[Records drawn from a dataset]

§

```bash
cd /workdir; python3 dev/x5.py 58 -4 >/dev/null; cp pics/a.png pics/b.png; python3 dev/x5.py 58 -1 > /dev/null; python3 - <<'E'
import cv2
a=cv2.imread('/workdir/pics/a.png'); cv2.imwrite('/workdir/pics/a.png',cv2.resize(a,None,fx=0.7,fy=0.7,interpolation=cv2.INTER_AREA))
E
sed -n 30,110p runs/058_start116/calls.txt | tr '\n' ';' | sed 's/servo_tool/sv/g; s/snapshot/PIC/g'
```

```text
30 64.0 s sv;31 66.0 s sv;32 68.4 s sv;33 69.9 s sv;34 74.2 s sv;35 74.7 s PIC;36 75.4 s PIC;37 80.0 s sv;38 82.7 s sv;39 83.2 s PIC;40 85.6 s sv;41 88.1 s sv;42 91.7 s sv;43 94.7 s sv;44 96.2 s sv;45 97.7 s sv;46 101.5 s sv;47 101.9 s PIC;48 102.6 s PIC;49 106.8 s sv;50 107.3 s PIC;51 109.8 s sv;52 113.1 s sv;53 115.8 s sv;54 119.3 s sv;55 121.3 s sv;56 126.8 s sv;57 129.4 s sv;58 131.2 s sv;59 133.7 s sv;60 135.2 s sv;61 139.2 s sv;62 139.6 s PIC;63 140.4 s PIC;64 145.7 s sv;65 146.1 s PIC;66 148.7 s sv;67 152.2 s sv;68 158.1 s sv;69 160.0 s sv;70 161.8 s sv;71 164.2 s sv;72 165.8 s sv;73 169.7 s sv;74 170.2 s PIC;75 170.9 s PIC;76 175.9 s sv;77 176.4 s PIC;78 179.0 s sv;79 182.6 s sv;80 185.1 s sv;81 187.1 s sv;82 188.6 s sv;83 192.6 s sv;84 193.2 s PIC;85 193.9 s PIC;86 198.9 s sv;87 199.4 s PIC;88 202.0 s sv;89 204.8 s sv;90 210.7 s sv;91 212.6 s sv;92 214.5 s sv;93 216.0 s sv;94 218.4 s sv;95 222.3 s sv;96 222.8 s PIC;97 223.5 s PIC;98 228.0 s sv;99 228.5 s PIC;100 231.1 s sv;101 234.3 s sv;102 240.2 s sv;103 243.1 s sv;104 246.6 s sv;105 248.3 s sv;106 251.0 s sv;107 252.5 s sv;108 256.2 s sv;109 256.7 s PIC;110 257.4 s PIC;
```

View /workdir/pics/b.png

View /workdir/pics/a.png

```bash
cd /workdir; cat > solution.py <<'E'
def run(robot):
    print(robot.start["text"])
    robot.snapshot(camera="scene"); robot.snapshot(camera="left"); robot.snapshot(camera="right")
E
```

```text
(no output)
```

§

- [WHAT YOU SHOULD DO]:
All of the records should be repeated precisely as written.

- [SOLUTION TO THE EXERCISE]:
```bash
cd /workdir; python3 dev/x5.py 58 -4 >/dev/null; cp pics/a.png pics/b.png; python3 dev/x5.py 58 -1 > /dev/null; python3 - <<'E'
import cv2
a=cv2.imread('/workdir/pics/a.png'); cv2.imwrite('/workdir/pics/a.png',cv2.resize(a,None,fx=0.7,fy=0.7,interpolation=cv2.INTER_AREA))
E
sed -n 30,110p runs/058_start116/calls.txt | tr '\n' ';' | sed 's/servo_tool/sv/g; s/snapshot/PIC/g'
```

```text
30 64.0 s sv;31 66.0 s sv;32 68.4 s sv;33 69.9 s sv;34 74.2 s sv;35 74.7 s PIC;36 75.4 s PIC;37 80.0 s sv;38 82.7 s sv;39 83.2 s PIC;40 85.6 s sv;41 88.1 s sv;42 91.7 s sv;43 94.7 s sv;44 96.2 s sv;45 97.7 s sv;46 101.5 s sv;47 101.9 s PIC;48 102.6 s PIC;49 106.8 s sv;50 107.3 s PIC;51 109.8 s sv;52 113.1 s sv;53 115.8 s sv;54 119.3 s sv;55 121.3 s sv;56 126.8 s sv;57 129.4 s sv;58 131.2 s sv;59 133.7 s sv;60 135.2 s sv;61 139.2 s sv;62 139.6 s PIC;63 140.4 s PIC;64 145.7 s sv;65 146.1 s PIC;66 148.7 s sv;67 152.2 s sv;68 158.1 s sv;69 160.0 s sv;70 161.8 s sv;71 164.2 s sv;72 165.8 s sv;73 169.7 s sv;74 170.2 s PIC;75 170.9 s PIC;76 175.9 s sv;77 176.4 s PIC;78 179.0 s sv;79 182.6 s sv;80 185.1 s sv;81 187.1 s sv;82 188.6 s sv;83 192.6 s sv;84 193.2 s PIC;85 193.9 s PIC;86 198.9 s sv;87 199.4 s PIC;88 202.0 s sv;89 204.8 s sv;90 210.7 s sv;91 212.6 s sv;92 214.5 s sv;93 216.0 s sv;94 218.4 s sv;95 222.3 s sv;96 222.8 s PIC;97 223.5 s PIC;98 228.0 s sv;99 228.5 s PIC;100 231.1 s sv;101 234.3 s sv;102 240.2 s sv;103 243.1 s sv;104 246.6 s sv;105 248.3 s sv;106 251.0 s sv;107 252.5 s sv;108 256.2 s sv;109 256.7 s PIC;110 257.4 s PIC;
```

View /workdir/pics/b.png

View /workdir/pics/a.png

```bash
cd /workdir; cat > solution.py <<'E'
def run(robot):
    print(robot.start["text"])
    robot.snapshot(camera="scene"); robot.snapshot(camera="left"); robot.snapshot(camera="right")
E
```

```text
(no output)
```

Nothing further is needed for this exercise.